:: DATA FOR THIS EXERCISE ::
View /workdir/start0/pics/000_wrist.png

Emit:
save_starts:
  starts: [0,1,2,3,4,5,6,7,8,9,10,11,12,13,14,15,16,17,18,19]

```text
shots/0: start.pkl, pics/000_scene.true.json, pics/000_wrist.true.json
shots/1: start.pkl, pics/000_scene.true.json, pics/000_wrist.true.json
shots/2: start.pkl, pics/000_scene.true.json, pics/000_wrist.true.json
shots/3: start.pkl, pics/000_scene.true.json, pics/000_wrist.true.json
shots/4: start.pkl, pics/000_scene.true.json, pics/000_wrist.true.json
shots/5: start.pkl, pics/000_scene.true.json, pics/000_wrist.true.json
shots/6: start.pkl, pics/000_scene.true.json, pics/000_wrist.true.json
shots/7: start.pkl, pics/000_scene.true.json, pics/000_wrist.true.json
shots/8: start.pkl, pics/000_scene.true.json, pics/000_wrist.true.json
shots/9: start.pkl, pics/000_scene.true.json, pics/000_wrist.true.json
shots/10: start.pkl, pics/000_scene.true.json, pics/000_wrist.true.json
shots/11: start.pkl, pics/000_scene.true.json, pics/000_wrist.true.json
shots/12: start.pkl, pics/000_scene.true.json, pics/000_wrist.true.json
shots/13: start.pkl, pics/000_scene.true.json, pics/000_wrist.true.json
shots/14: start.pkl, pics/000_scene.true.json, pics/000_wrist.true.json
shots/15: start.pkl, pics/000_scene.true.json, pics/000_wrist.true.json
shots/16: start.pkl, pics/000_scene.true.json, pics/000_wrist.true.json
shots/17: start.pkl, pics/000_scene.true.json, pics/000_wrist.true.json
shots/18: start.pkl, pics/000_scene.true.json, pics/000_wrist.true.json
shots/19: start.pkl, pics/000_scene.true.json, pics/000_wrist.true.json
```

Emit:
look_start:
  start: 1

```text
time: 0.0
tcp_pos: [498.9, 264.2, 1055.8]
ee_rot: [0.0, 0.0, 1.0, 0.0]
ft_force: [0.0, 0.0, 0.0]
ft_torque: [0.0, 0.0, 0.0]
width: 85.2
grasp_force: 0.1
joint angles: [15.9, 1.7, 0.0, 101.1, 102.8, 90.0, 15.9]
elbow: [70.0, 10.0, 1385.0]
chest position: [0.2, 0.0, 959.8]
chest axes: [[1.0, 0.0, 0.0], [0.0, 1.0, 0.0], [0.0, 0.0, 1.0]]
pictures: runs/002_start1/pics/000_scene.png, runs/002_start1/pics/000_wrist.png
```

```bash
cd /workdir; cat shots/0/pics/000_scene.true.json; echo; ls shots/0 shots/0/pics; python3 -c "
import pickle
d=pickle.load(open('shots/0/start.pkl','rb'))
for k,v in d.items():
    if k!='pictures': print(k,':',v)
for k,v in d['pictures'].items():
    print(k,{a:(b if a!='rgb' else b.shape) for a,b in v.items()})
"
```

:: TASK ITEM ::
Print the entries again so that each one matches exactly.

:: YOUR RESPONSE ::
View /workdir/start0/pics/000_wrist.png

Emit:
save_starts:
  starts: [0,1,2,3,4,5,6,7,8,9,10,11,12,13,14,15,16,17,18,19]

```text
shots/0: start.pkl, pics/000_scene.true.json, pics/000_wrist.true.json
shots/1: start.pkl, pics/000_scene.true.json, pics/000_wrist.true.json
shots/2: start.pkl, pics/000_scene.true.json, pics/000_wrist.true.json
shots/3: start.pkl, pics/000_scene.true.json, pics/000_wrist.true.json
shots/4: start.pkl, pics/000_scene.true.json, pics/000_wrist.true.json
shots/5: start.pkl, pics/000_scene.true.json, pics/000_wrist.true.json
shots/6: start.pkl, pics/000_scene.true.json, pics/000_wrist.true.json
shots/7: start.pkl, pics/000_scene.true.json, pics/000_wrist.true.json
shots/8: start.pkl, pics/000_scene.true.json, pics/000_wrist.true.json
shots/9: start.pkl, pics/000_scene.true.json, pics/000_wrist.true.json
shots/10: start.pkl, pics/000_scene.true.json, pics/000_wrist.true.json
shots/11: start.pkl, pics/000_scene.true.json, pics/000_wrist.true.json
shots/12: start.pkl, pics/000_scene.true.json, pics/000_wrist.true.json
shots/13: start.pkl, pics/000_scene.true.json, pics/000_wrist.true.json
shots/14: start.pkl, pics/000_scene.true.json, pics/000_wrist.true.json
shots/15: start.pkl, pics/000_scene.true.json, pics/000_wrist.true.json
shots/16: start.pkl, pics/000_scene.true.json, pics/000_wrist.true.json
shots/17: start.pkl, pics/000_scene.true.json, pics/000_wrist.true.json
shots/18: start.pkl, pics/000_scene.true.json, pics/000_wrist.true.json
shots/19: start.pkl, pics/000_scene.true.json, pics/000_wrist.true.json
```

Emit:
look_start:
  start: 1

```text
time: 0.0
tcp_pos: [498.9, 264.2, 1055.8]
ee_rot: [0.0, 0.0, 1.0, 0.0]
ft_force: [0.0, 0.0, 0.0]
ft_torque: [0.0, 0.0, 0.0]
width: 85.2
grasp_force: 0.1
joint angles: [15.9, 1.7, 0.0, 101.1, 102.8, 90.0, 15.9]
elbow: [70.0, 10.0, 1385.0]
chest position: [0.2, 0.0, 959.8]
chest axes: [[1.0, 0.0, 0.0], [0.0, 1.0, 0.0], [0.0, 0.0, 1.0]]
pictures: runs/002_start1/pics/000_scene.png, runs/002_start1/pics/000_wrist.png
```

```bash
cd /workdir; cat shots/0/pics/000_scene.true.json; echo; ls shots/0 shots/0/pics; python3 -c "
import pickle
d=pickle.load(open('shots/0/start.pkl','rb'))
for k,v in d.items():
    if k!='pictures': print(k,':',v)
for k,v in d['pictures'].items():
    print(k,{a:(b if a!='rgb' else b.shape) for a,b in v.items()})
"
```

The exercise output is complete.